What assist levels do you usually use on e-road bikes?

It's not for sale in Europe unfortunately and probably never will with the great orange one's new tariff regime and as a US brand I'm not familiar with Ride1UP except on here
Wanna bet it is made in China and a subject to severe U.S. tariffs now?
Name bike/e-bike components manufactured in the U.S.

@Katrina92 have a look at a Specialized Creo 2 before the prices skyrocket. That's all what I'm saying :)
 
Wanna bet it is made in China and a subject to severe U.S. tariffs now?
Name bike/e-bike components manufactured in the U.S.

@Katrina92 have a look at a Specialized Creo 2 before the prices skyrocket. That's all what I'm saying :)
Pretty much all bikes are made in China or Taiwan with parts also made in places like Vietnam. These tariffs will affect everywhere eventually because of international bounce as most manufacturers will be forced to up prices to compensate for extra expenses. We are all going to take a hit. Plus Europe will be flooded with cheap Chinese bikes/products once destined for the US also putting pressure on main bike brands. I would hate to be a struggling bike brand right now future looking bleak. Expect more bankruptcies and further consolidation medium term. Looking at cars especially EVs Chinese brands seem to be able to take the tariff hit because of Chinese Govt support and a lower base price to start with. With further tariffs what happens is some governments start desperately doing likewise to support local firms. Attempting to lock out foreign companies or at least compete. U.K. talking about doing that this very morning but the knock on for consumers is it's a real mess. Bottom line prices go up and up in the chaos and of course it spirals as recession hits and mass unemployment and then nobody has money in pocket to pay for luxuries like that must have fancy new ebike!!
 
Wanna bet it is made in China and a subject to severe U.S. tariffs now?
Name bike/e-bike components manufactured in the U.S.

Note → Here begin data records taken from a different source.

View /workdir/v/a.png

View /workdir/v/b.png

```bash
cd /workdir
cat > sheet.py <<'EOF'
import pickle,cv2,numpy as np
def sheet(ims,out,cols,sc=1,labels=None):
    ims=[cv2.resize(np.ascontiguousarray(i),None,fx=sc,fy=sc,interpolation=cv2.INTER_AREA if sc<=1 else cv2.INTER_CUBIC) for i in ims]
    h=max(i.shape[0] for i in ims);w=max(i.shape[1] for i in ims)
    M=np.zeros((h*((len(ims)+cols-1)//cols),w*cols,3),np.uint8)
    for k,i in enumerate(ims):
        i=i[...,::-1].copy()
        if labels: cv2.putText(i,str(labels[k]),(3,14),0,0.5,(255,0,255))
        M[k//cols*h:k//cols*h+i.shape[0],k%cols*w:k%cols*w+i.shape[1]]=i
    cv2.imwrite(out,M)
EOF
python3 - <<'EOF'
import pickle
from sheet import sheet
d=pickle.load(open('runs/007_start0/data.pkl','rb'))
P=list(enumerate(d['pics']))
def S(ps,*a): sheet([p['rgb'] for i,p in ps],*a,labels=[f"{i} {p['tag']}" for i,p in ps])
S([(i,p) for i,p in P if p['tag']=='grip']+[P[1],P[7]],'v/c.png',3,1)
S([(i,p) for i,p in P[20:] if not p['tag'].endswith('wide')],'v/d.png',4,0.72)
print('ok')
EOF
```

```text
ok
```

There are some small, high end part manufacturers in the US, but I don't think its possible to assemble a complete bike from US components. And even those small manufacturers are likely using at least some imported materials. Just for example, China is by far the worlds leader in aluminum production. The story with steel is largely the same. So even if you're, say, Chris King or LH Thomson and manufacture everything in the US, your prices are still going up because raw material prices are going up.
 
There are some small, high end part manufacturers in the US, but I don't think its possible to assemble a complete bike from US components. And even those small manufacturers are likely using at least some imported materials. Just for example, China is by far the worlds leader in aluminum production. The story with steel is largely the same. So even if you're, say, Chris King or LH Thomson and manufacture everything in the US, your prices are still going up because raw material prices are going up.
Taiwan bicycle tubing factory. Products imported and stocked in USA.
https://www.fairing.com/blog/2019/7/19/new-bicycle-frame-depot
 
To answer OP, depends how far and fast I want to go.
If 60 miles, only use PAS 3 on climbs.
If 40 miles, PAS 2 and 3.
25 miles, PAS 4 and 5 go 28 mph.
 
For long rides, greater than 30 miles or so, I generally don't use PAS at all. Instead, I set the cruise control to my desired speed and apply pedal pressure to assist the bike, rather than it assisting me. On average, this technique gives me a 14% increase in range by eliminating wasteful current spikes caused by the uneven pedal pressure applied while using PAS..
 
Spikes and surges...

A few months ago I did an experiment where I measured battery voltage in hundredths to estimate how much energy I used. First I found that I could climb a certain hill with no motor at 3.5 mph. I recorded voltage and climbed it again, this time rolling on just enough throttle to climb at 7 mph with the same pedal effort. I recorded the voltage.

That low speed was handy because in still air, air drag is insignificant. It's all about the energy to gain altitude. I climbed it again using motor only at 7 mph. I measured the voltage. I'd used just about twice the energy as the time before, meaning that the time before, my legs had supplied half the energy, as I'd intended. A little throttle had saved time and leg energy getting up that hill.

I climbed it again with no pedal power and full throttle, noted the terminal speed, and checked the voltage. Climbing the hill required the same number of joules as at 7 mph, but it also took a lot of joules to accelerate to the higher speed. That was easy to calculate, as was an estimate of air drag joules, which was relatively small. I added it up and found that the loss in battery energy was about 50% greater. I seem to have a 25 amp controller, and opening the throttle to 25 amps greatly reduces the efficiency of converting chemical energy into electrical energy.

I use my half twist-thottle like a cruise control. Because I can feel how far I'm turning it, I may let my speed drop on a hill, rather than demand amperage that's inefficient for the battery. My display reads 195 miles since the last charge, and I'm still 57% charged.